Mature size & growth rate
How big does String of Turtles (Peperomia prostrata) get?
Also called String of Turtles, Trailing Peperomia, Magic Marmer.
More about string of turtles
About String of Turtles
Peperomia prostrata · also called String of Turtles, Trailing Peperomia · houseplant
String of Turtles is a small trailing semi-succulent peperomia prized for round leaves patterned like tortoise shells. Its one defining need is restraint with water: the fleshy stems and leaves store moisture, so it rots fast in soggy compost and should only be watered once the top of a free-draining mix has dried.
Mature size: Trails to roughly 20-30 cm (occasionally longer) with a spread of 10-50 cm; reaches its ultimate size in about 2-5 years, per the RHS.
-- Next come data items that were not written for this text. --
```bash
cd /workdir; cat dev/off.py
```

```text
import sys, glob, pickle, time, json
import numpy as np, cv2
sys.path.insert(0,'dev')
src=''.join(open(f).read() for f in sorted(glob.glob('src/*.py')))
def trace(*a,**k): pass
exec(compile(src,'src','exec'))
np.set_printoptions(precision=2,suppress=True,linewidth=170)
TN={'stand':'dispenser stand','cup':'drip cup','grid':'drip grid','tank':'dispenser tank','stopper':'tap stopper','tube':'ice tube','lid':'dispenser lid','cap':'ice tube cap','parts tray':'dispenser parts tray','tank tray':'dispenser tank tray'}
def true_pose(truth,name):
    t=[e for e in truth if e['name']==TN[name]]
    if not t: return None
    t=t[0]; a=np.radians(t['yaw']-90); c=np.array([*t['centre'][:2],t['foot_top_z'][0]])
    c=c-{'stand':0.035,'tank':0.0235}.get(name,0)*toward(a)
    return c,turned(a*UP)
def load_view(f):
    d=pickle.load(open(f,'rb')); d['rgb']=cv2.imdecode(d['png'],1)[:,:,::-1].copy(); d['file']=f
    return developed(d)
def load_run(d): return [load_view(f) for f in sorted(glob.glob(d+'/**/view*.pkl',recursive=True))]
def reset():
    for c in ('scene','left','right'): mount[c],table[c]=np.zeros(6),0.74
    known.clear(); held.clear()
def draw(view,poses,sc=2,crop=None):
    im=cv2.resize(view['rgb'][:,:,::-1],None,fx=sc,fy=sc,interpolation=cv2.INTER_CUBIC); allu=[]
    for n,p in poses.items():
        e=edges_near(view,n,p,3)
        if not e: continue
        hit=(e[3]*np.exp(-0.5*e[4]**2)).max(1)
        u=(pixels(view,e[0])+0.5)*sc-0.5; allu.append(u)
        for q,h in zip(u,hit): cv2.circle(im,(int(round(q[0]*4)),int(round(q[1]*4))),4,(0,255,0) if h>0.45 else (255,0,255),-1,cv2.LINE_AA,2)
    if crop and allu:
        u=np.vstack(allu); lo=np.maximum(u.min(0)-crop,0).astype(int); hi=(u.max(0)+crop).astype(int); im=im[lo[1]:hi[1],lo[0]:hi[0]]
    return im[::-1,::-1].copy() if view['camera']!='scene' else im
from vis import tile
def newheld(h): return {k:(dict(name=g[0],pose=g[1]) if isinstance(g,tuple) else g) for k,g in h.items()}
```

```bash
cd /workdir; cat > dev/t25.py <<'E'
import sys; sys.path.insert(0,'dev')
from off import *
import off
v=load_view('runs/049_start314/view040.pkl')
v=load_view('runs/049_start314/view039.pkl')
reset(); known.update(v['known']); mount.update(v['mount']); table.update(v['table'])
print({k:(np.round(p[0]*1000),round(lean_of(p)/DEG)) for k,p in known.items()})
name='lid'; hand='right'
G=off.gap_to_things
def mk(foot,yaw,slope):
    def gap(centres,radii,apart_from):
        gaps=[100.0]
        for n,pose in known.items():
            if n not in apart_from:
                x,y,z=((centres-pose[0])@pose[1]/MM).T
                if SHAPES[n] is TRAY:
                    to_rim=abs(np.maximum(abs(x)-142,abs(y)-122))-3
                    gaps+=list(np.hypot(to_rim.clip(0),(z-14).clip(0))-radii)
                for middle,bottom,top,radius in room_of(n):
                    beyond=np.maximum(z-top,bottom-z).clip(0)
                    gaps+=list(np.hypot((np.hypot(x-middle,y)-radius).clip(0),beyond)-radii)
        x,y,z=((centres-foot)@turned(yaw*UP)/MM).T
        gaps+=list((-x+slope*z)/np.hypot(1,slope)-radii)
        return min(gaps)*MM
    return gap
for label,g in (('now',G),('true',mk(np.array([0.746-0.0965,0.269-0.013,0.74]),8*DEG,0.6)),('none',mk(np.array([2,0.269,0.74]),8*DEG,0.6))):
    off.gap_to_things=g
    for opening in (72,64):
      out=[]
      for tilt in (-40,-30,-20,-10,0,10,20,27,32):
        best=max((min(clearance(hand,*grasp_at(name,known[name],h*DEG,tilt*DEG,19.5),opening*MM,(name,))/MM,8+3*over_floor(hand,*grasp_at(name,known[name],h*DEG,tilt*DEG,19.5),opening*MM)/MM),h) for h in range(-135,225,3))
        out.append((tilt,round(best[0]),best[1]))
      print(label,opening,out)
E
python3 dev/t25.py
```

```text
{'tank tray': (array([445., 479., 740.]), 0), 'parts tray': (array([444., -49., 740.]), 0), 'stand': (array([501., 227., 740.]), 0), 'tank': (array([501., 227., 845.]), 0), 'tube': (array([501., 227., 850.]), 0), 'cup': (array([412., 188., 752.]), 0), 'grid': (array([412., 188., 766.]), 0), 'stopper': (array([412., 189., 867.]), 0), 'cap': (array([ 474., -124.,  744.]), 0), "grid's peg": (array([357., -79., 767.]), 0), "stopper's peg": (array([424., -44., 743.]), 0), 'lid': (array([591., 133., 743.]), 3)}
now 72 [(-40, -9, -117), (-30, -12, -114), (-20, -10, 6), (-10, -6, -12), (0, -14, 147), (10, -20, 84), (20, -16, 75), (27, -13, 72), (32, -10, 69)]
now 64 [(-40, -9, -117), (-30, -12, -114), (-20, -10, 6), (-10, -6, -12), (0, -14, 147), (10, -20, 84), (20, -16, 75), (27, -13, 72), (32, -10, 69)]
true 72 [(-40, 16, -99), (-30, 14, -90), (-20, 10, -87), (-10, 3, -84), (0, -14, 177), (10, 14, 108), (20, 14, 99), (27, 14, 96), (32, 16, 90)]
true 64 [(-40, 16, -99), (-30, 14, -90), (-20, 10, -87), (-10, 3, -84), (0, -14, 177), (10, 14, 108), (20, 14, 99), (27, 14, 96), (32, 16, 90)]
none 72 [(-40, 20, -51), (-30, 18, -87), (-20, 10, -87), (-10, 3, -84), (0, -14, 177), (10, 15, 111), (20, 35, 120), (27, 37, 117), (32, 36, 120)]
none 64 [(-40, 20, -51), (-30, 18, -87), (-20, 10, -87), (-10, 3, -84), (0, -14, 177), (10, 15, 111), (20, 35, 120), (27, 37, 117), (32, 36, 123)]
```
Watch for — Mushy, rotting stems and leaves: Overwatering and slow-draining soil are the prime cause; stems go soft and translucent from the base. Let the mix dry between waterings and pot in a chunky, free-draining medium.
Indoor size vs how big it gets in the wild
String of Turtles does not get tall — it gets long. Size here is about stem length and how you train or cut it, not how much floor it claims. Indoors and in a pot, expect trails to roughly 20-30 cm (occasionally longer) with a spread of 10-50 cm. In the ground with no restriction it is a completely different plant — reaches its ultimate size in about 2-5 years, per the rhs. — which is why the pot, the light and the pruning matter so much for the size you actually end up with.
Growth shows up as lengthening stems that trail down or climb up a support; the plant can be kept tiny or grown metres long from the exact same root system.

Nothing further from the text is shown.